“Legislators are expected to have the details worked out by the time they arrive for the special session at the Capitol,” Abbott said.
The Democrats left the Chamber at around 10:45 p.m., CT, allowing Republican Speaker Dade Phelan to prevent the House of Representatives from having the 100 members required for a quorum and adjourn the House for the night.
Republicans in Texas had sought to join Florida, Georgia, and other GOP-controlled states that have picked up former President Donald Trump’s lies about the 2020 election and introduced new restrictions that will make it difficult for some of their residents to vote.
It is not yet clear when Abbott will convene the special session. It is also unclear whether Republicans will attend the special session to approve SB 7 as it is now being worked out, or whether they will make further changes.
A source tells CNN that Rep. Chris Turner, chairman of the House of Representatives Democratic House of Representatives, sent a text message to all of its members at 10:35 p.m. local time that read, “Take your key and leave the Chamber discreetly. Don’t go to the gallery. Get out of the building. “
The Democrats’ decision to leave the House of Commons and block passage of the bill came after hours of controversial debate – including Republicans who refused to take Democratic questions about the bill’s impact.
“We used all of the tools in our tool kit to fight this law, and tonight we brought the last one out,” said Rep. Nicole Collier, Chair of the Texas Legislative Black Caucus, during a midnight press conference at an East church Austin. “We will no longer stand and let them take measures that deprive our voters of the right to vote.”
Collier compared SB 7 to poll taxes and other laws that have historically made it harder for blacks and Latinos to vote.

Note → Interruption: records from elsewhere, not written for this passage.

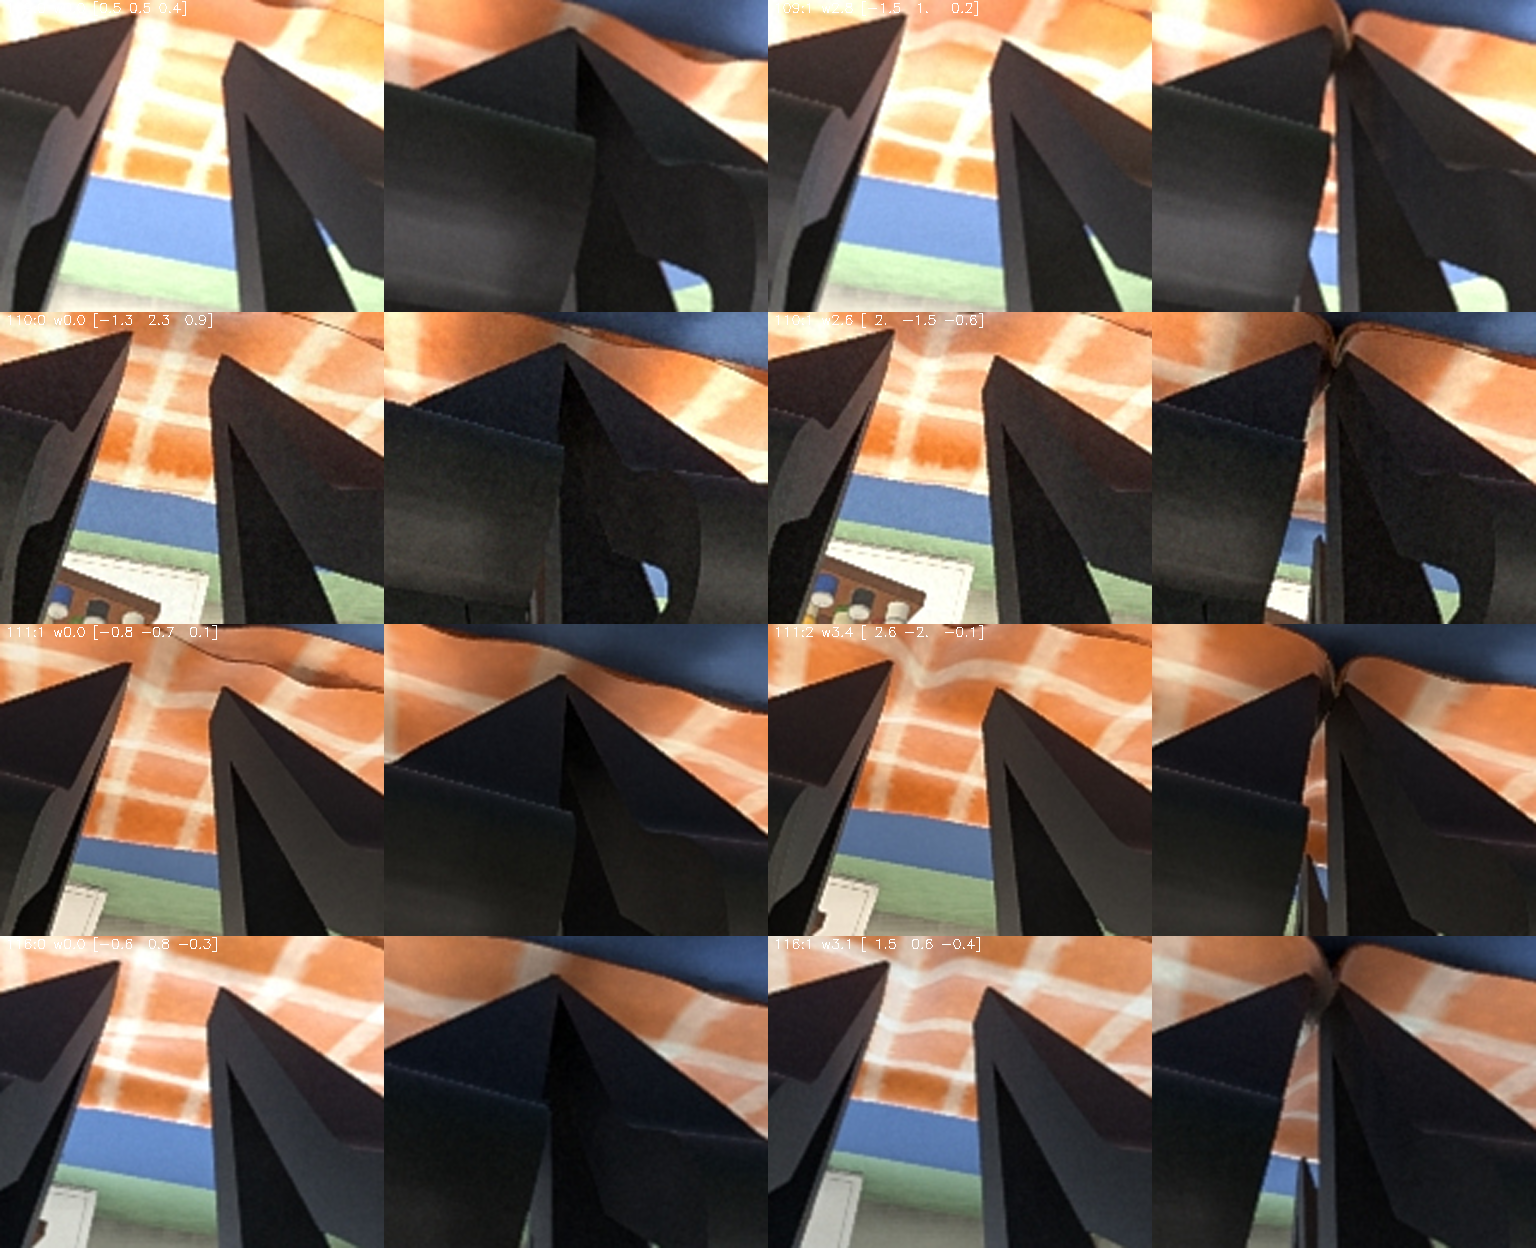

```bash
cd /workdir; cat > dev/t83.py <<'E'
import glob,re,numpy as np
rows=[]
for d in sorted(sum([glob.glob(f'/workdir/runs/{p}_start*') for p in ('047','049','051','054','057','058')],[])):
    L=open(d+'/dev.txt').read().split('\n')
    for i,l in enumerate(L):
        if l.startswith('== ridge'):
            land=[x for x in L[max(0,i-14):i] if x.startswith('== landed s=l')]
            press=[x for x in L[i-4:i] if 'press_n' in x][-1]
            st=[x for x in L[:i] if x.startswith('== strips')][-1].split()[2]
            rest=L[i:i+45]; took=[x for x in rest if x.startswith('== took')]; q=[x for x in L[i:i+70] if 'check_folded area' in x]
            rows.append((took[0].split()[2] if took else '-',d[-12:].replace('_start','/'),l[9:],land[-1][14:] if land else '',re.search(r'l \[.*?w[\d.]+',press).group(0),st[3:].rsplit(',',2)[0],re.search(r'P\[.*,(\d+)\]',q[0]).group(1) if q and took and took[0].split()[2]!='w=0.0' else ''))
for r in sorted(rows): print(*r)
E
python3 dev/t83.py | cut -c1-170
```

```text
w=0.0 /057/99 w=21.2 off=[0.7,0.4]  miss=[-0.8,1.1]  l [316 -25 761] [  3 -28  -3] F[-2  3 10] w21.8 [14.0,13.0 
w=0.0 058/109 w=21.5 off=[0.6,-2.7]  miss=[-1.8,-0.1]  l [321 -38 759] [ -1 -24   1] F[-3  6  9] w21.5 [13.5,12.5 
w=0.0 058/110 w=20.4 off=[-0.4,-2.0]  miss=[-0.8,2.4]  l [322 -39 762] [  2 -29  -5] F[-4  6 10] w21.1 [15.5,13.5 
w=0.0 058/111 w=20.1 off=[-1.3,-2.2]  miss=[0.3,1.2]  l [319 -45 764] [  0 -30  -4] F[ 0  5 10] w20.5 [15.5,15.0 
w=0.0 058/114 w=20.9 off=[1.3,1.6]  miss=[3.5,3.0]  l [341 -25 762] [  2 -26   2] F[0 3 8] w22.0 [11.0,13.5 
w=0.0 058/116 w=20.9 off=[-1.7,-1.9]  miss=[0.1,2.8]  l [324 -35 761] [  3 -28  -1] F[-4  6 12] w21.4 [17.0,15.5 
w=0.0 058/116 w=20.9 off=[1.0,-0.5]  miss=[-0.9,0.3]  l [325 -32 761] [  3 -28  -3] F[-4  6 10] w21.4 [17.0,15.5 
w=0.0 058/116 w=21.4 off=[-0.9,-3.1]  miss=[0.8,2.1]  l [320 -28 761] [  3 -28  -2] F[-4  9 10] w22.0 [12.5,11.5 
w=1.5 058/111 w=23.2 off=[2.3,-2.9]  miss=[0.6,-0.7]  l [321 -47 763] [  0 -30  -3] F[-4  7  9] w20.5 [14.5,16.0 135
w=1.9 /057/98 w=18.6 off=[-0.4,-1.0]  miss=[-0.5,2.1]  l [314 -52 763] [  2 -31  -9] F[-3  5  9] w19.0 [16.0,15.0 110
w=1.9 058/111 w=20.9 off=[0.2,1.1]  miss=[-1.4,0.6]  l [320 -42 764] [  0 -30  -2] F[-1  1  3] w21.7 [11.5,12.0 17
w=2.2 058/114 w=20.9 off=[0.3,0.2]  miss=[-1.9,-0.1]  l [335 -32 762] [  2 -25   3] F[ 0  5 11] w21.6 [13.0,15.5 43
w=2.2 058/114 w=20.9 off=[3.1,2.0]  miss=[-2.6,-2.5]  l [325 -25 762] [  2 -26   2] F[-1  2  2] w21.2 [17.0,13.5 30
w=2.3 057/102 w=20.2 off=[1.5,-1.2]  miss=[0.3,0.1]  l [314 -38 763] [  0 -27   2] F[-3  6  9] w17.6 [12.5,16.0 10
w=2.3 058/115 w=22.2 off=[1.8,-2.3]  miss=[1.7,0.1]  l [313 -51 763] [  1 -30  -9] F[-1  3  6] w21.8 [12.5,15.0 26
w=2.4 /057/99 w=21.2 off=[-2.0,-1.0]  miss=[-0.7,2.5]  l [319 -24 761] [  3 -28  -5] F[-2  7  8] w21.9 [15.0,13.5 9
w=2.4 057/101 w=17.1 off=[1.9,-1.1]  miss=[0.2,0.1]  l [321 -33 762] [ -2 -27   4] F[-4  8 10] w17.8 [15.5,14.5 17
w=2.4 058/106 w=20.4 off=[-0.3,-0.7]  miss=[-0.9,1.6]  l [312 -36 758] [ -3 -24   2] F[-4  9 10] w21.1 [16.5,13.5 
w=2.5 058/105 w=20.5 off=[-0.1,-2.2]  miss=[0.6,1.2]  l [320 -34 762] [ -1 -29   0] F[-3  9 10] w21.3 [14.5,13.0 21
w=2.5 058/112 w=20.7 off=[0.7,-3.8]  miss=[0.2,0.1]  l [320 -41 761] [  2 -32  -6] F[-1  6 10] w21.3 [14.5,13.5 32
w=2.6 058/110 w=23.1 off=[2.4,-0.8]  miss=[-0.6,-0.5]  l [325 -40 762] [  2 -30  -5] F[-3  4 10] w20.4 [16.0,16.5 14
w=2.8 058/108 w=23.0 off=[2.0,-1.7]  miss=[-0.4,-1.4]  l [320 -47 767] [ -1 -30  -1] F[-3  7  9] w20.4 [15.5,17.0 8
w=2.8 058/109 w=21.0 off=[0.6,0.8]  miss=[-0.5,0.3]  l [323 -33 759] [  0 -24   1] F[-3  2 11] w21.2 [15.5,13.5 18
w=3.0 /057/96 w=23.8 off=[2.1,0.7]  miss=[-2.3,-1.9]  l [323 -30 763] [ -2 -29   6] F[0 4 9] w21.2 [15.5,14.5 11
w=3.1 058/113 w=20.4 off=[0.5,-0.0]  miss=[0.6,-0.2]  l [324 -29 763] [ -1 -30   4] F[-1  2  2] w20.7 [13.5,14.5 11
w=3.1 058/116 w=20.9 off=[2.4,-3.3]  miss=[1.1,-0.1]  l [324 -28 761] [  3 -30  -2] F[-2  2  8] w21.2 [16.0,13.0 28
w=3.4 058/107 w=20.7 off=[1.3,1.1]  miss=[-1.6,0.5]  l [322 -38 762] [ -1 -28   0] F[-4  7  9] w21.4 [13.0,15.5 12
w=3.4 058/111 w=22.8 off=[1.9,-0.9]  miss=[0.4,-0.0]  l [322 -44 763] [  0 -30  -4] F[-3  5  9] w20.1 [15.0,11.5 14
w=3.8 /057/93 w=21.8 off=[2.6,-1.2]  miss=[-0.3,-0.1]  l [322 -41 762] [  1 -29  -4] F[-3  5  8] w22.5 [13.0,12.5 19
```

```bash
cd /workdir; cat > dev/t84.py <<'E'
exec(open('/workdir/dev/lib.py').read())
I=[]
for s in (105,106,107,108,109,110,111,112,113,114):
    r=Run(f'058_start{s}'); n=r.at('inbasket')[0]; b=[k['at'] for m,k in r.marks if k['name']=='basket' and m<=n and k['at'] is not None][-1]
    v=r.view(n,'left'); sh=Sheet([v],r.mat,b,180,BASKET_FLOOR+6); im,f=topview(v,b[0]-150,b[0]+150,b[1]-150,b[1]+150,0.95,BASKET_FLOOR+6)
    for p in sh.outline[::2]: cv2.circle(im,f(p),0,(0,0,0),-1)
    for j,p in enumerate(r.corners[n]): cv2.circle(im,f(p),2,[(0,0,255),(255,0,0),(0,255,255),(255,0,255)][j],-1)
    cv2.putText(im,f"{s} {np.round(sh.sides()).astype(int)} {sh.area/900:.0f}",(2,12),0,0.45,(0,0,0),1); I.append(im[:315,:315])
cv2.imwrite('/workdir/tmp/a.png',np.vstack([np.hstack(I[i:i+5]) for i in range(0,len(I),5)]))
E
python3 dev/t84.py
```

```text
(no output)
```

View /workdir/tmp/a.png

“There is no widespread voter fraud. In order for them to mislead all of Texas into believing that there is a problem, we will call them to do it,” said Collier. “We may have won the war tonight, but the fight isn’t over yet.”
MP Trey Martinez Fischer criticized Abbott for failing to convene special sessions in the past over Hurricane Harvey, mass shootings in the state, or the coronavirus pandemic, and said the governor’s willingness to call one to impose new election restrictions, concern only his own political ambitions.
“We will not participate in our own downfall,” said Martinez Fischer. “You may have the votes on the floor, but we’re all equal in federal court.”
Immediately after the Democrats broke the House quorum on Sunday night, progressive groups celebrated the victory – even if it was temporary.
“One of the ugliest anti-voter laws in the country died today in the Texan legislature in 2021. Democratic lawmakers broke the quorum in a bold move that shows how hard Texans are willing to fight to protect their constitutional suffrage,” said Sarah Labowitz, director of politics and advocacy for the ACLU of Texas.
What was in the bill?
The move would have made postal voting more difficult by requiring voters to provide more information and prohibiting local electoral officials from sending postal votes to people who have not requested or from working with get-out-the-vote groups , encouraging Texans to vote by mail.
It would have banned the after-hour and drive-through options that voting attorneys said helped black and Latino voters in the Houston area cast their vote in the 2020 election.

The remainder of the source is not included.